Updated

U.S. researchers have identified a gene mutation in some squamous cell lung cancer patients that appeared to respond to Sprycel, a Bristol-Myers Squibb drug used to treat chronic myeloid leukemia, according to a study due to be published Monday.

The researchers said that during the study, scheduled to be published in a new cancer journal called Cancer Discovery, they found mutations in a gene called DDR2 among some patients with squamous cell lung cancer. That type of cancer affects about 50,000 people annually in the US and researchers said there were no approved therapies that specifically target that type of lung cancer.

The research was led by Matthew Meyerson, a professor of pathology at the Dana Farber Cancer Institute in Boston.

Meyerson and his colleagues looked at about 290 samples of squamous lung tumors and ran them through genetic sequencing tests to look at the genes and any mutations of those genes in each tumor. They found that the DDR2 gene was the most frequently mutated in the samples.

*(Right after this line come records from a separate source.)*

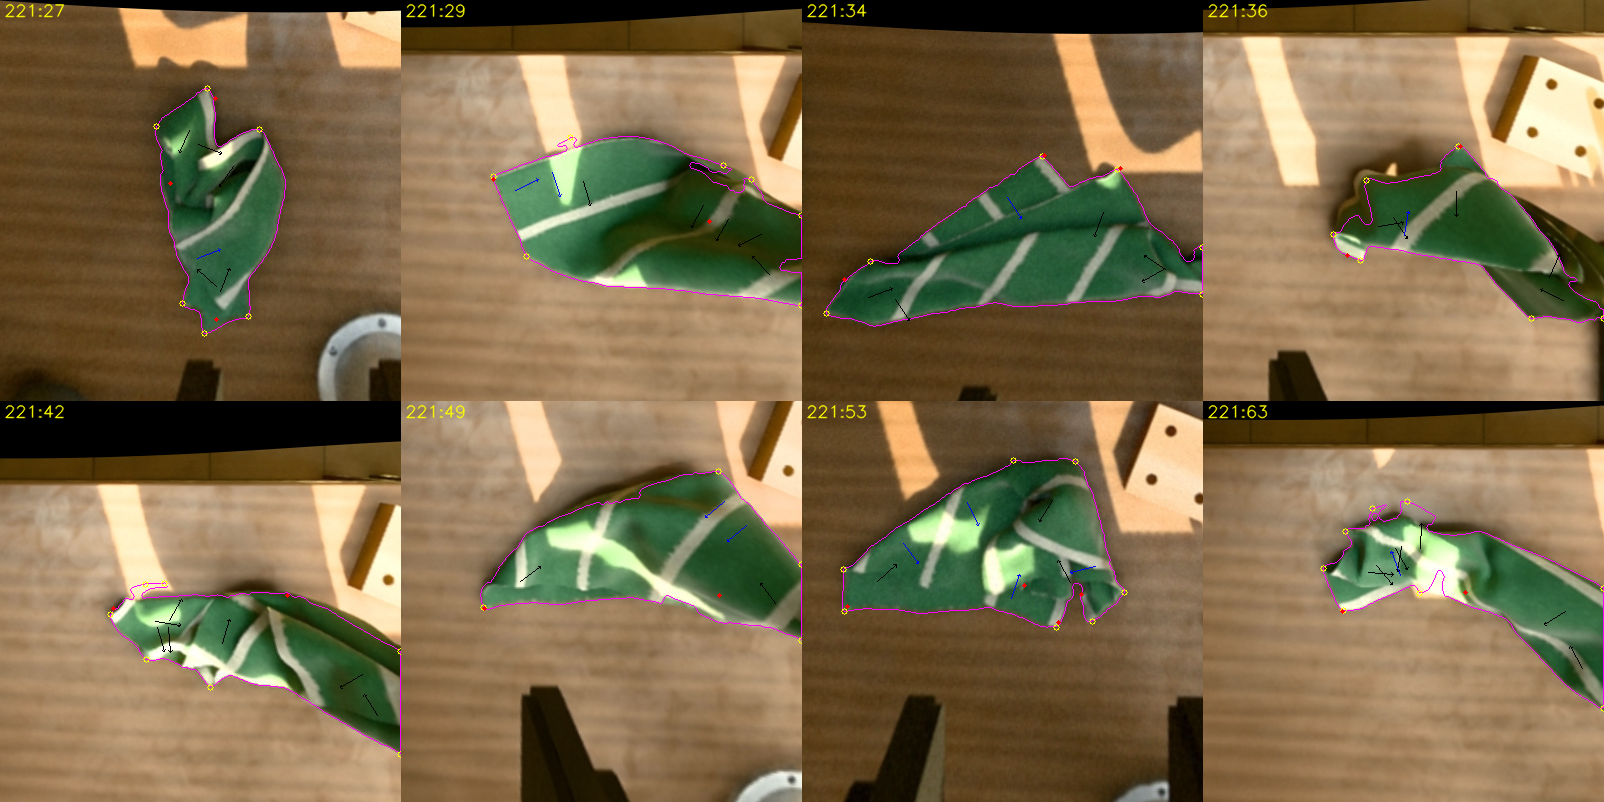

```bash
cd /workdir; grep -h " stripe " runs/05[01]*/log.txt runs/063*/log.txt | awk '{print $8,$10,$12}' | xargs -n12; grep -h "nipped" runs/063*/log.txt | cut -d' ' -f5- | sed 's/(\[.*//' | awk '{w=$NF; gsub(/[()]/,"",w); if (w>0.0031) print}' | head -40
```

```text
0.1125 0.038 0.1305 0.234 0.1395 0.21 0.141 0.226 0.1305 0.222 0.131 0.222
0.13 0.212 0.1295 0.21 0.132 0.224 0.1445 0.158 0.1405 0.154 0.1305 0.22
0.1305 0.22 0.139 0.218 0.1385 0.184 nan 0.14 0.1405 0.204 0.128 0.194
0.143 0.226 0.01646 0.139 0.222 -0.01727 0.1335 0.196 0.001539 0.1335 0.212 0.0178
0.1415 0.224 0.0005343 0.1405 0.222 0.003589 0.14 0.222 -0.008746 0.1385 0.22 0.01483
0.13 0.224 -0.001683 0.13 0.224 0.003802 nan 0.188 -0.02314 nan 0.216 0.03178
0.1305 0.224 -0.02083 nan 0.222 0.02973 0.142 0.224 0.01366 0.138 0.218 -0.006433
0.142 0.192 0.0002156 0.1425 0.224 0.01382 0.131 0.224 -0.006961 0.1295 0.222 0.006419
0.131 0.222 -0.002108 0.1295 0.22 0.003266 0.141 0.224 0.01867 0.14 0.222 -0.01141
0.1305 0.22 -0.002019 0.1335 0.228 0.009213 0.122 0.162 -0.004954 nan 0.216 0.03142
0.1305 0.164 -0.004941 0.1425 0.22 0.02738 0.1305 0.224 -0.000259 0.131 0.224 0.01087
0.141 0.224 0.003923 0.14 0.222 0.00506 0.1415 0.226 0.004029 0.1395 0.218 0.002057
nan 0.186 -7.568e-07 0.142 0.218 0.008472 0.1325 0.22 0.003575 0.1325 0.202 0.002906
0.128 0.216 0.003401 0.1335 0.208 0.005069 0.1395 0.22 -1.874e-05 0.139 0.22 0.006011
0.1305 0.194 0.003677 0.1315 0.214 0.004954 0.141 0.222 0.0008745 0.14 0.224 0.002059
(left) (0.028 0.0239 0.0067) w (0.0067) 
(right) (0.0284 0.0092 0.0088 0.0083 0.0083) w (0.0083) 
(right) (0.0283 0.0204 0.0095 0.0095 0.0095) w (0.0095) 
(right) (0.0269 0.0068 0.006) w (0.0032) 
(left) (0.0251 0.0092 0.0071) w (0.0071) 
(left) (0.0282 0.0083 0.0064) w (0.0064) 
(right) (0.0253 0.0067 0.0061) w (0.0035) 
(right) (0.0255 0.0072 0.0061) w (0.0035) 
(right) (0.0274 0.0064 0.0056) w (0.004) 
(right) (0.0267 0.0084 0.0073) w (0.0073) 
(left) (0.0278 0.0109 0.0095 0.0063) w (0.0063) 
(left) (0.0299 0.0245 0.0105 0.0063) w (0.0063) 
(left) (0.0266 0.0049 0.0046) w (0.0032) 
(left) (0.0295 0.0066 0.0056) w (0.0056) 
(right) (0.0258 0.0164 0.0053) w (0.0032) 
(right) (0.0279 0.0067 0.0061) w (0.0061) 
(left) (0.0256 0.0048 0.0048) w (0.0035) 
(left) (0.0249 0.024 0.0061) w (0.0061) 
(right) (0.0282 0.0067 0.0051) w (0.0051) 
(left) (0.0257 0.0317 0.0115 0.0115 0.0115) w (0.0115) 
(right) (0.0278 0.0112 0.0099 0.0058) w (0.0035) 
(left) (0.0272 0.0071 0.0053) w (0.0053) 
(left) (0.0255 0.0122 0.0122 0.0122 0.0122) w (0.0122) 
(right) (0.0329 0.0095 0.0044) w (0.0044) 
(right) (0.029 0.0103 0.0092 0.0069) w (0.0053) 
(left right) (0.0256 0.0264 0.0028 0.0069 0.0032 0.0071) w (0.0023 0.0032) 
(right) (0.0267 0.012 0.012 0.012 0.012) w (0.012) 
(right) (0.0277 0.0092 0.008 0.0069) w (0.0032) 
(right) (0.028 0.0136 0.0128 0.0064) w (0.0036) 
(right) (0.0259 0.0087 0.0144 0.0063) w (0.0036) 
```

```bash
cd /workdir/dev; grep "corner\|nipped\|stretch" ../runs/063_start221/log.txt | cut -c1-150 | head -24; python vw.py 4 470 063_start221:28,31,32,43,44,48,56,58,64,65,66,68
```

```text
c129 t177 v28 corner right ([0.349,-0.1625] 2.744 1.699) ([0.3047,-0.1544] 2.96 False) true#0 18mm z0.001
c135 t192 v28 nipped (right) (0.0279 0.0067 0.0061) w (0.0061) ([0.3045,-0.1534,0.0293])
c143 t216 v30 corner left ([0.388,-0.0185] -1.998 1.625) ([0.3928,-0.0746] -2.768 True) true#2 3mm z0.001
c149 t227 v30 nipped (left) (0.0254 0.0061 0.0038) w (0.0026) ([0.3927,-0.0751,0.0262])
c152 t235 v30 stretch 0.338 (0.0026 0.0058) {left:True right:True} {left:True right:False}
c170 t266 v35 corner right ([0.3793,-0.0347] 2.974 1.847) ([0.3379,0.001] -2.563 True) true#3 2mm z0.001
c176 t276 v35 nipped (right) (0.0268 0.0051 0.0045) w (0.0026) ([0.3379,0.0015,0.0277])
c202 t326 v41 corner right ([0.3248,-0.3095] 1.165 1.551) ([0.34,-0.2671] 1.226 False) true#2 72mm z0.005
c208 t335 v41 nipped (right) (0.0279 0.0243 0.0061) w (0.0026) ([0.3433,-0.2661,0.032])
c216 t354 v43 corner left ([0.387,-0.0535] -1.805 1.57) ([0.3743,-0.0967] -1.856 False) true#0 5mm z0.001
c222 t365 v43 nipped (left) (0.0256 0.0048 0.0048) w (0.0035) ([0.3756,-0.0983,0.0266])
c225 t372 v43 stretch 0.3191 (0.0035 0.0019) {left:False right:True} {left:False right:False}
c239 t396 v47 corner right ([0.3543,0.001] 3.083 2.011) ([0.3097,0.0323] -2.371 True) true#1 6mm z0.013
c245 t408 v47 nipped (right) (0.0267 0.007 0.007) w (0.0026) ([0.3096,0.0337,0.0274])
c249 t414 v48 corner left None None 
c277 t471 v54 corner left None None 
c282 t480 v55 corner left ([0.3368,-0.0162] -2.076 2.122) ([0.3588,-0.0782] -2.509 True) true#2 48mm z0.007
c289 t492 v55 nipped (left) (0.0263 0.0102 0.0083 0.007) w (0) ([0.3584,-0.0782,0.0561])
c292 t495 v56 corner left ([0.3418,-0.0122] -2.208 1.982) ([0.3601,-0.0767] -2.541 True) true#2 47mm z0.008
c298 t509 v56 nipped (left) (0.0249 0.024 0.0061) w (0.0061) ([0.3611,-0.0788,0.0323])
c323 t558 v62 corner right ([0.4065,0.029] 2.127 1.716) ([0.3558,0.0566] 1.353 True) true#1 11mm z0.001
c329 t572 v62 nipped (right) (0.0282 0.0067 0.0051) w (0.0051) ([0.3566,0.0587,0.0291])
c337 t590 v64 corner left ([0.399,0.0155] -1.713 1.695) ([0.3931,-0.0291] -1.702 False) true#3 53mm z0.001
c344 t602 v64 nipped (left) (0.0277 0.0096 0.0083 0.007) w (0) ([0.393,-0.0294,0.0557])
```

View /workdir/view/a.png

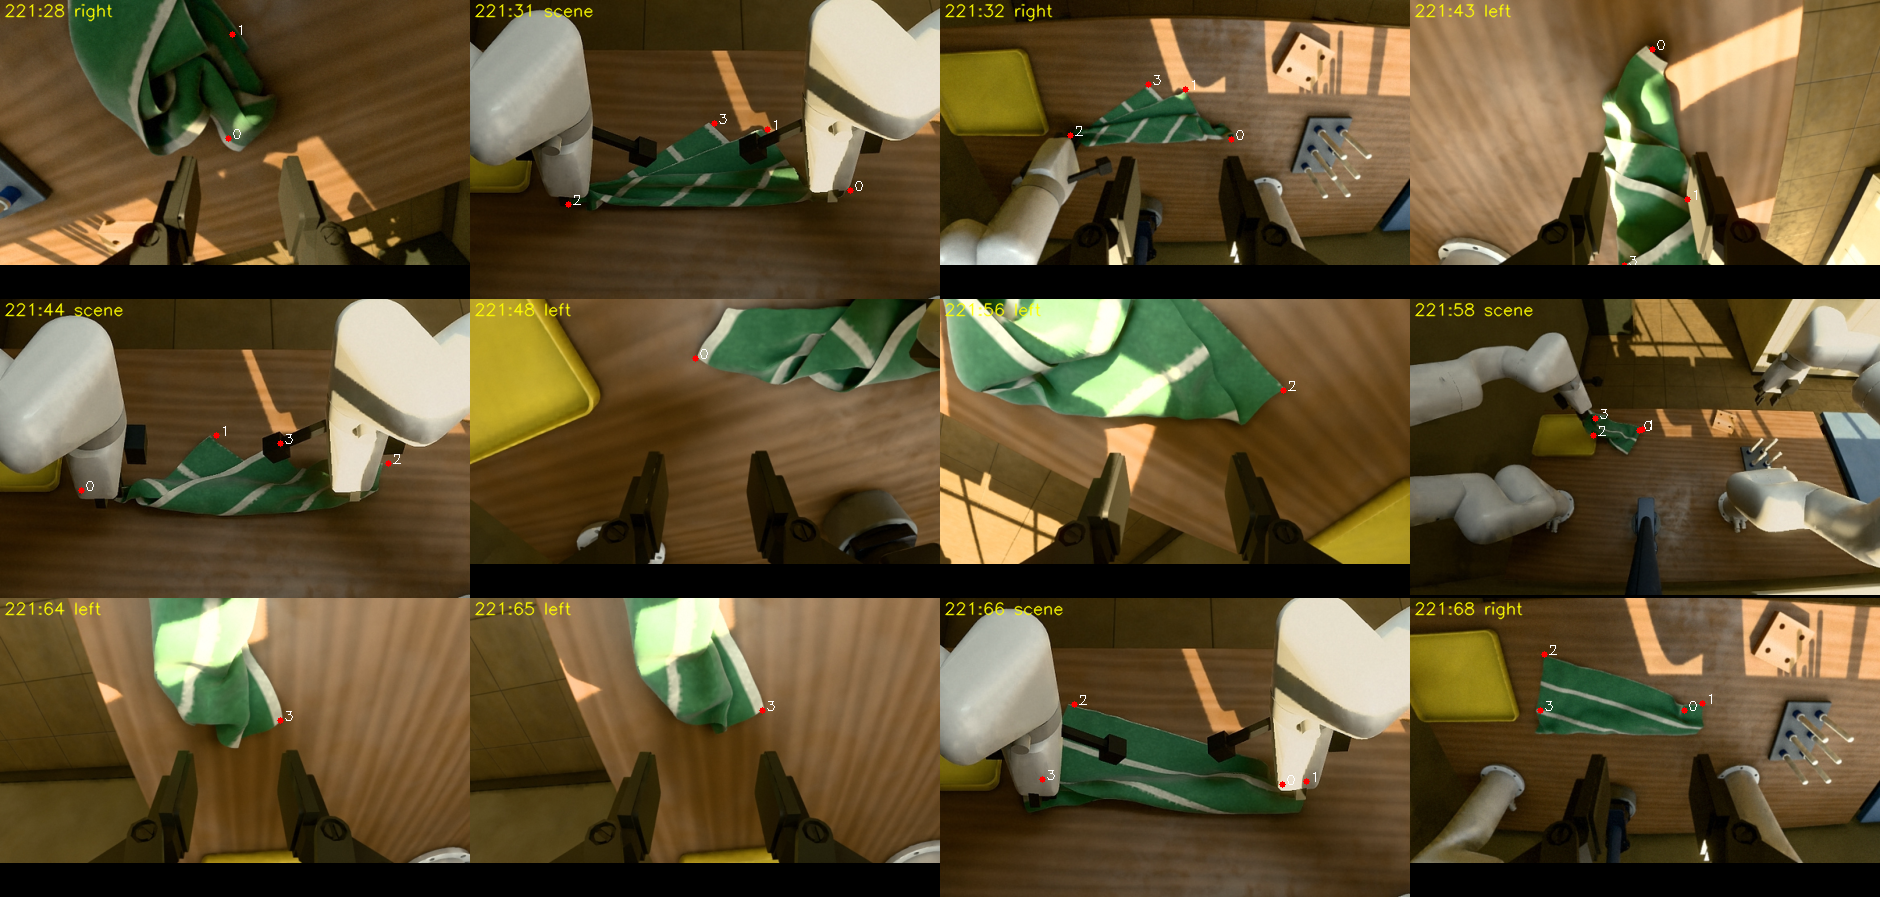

However, the mutation was rare and occurred in just 11 samples, or 3.8 percent. Meyerson estimated that DDR2 mutations would be present in 1,000 to 2,000 lung cancers in the US.

Researchers then tested some drugs against the tumors with the DDR2 mutations in the laboratory and found that Sprycel appeared to be the most effective.

"As a percentage of the millions of people who get cancer each year it is small, but cancer therapy is going more in the direction of personalized medicine as we learn more and more about the complicated biology of each tumor," Meyerson said.

Sprycel is in a class of medicines called protein tyrosine kinase inhibitors. It works by blocking the action of an abnormal protein that signals cancer cells to multiply. Another drug in the class, Tasigna, is marketed by Novartis.